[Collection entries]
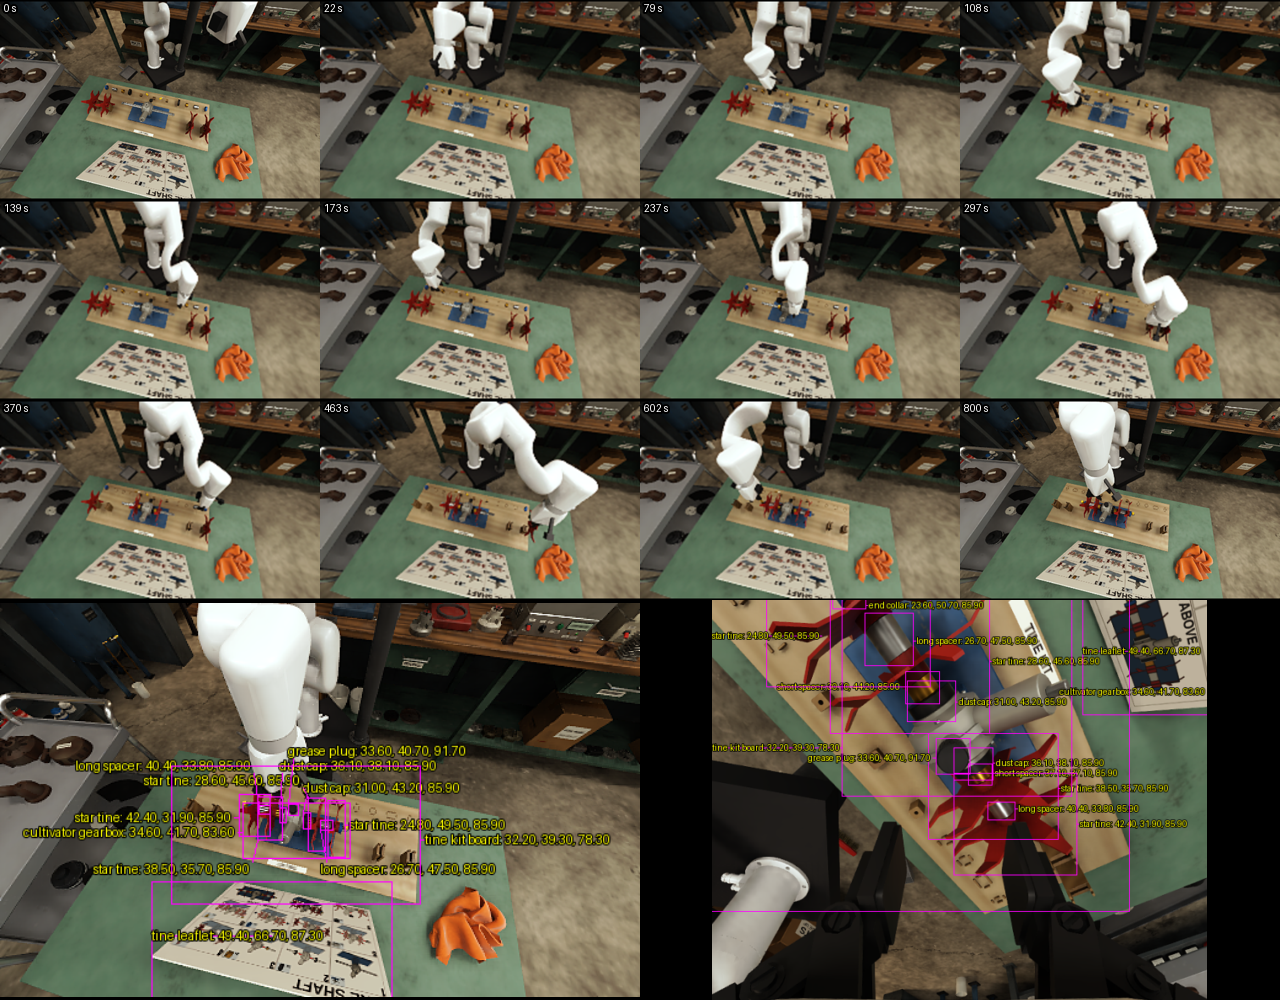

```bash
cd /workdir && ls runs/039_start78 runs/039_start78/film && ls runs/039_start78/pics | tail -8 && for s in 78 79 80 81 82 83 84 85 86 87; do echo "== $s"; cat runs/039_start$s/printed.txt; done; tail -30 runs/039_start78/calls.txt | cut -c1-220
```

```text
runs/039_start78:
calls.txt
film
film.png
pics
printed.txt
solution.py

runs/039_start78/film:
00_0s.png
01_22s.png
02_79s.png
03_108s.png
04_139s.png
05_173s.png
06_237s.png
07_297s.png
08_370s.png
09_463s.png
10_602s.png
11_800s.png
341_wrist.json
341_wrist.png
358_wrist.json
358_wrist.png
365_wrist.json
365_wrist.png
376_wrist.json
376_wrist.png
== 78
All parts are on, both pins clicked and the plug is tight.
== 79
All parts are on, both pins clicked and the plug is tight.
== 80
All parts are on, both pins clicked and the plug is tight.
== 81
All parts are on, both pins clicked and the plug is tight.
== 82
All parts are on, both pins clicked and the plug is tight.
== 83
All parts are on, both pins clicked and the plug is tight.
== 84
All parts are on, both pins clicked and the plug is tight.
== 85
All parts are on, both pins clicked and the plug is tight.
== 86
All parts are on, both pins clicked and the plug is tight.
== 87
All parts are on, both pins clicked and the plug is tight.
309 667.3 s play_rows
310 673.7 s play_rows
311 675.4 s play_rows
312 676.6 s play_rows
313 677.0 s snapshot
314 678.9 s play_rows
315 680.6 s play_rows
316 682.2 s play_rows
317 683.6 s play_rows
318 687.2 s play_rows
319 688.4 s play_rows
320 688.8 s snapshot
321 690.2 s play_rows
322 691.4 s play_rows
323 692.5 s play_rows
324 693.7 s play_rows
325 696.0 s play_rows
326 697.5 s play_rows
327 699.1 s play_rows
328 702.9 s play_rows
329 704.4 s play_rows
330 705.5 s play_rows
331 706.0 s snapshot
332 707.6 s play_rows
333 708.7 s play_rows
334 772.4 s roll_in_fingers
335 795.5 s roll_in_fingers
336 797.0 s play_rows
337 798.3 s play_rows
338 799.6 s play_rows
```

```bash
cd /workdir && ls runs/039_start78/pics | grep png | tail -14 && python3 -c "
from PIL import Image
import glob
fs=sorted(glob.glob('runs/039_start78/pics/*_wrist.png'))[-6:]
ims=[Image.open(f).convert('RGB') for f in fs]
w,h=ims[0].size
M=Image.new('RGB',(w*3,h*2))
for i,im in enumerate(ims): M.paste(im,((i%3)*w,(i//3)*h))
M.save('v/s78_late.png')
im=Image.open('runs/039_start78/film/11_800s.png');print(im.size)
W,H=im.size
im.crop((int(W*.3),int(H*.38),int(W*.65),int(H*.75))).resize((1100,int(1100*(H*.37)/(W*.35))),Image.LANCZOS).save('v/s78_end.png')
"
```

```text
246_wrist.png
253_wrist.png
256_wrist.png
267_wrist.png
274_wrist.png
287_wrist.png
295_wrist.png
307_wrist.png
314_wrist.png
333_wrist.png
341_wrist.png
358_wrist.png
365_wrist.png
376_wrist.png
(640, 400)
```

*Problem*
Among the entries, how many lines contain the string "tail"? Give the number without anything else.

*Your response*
2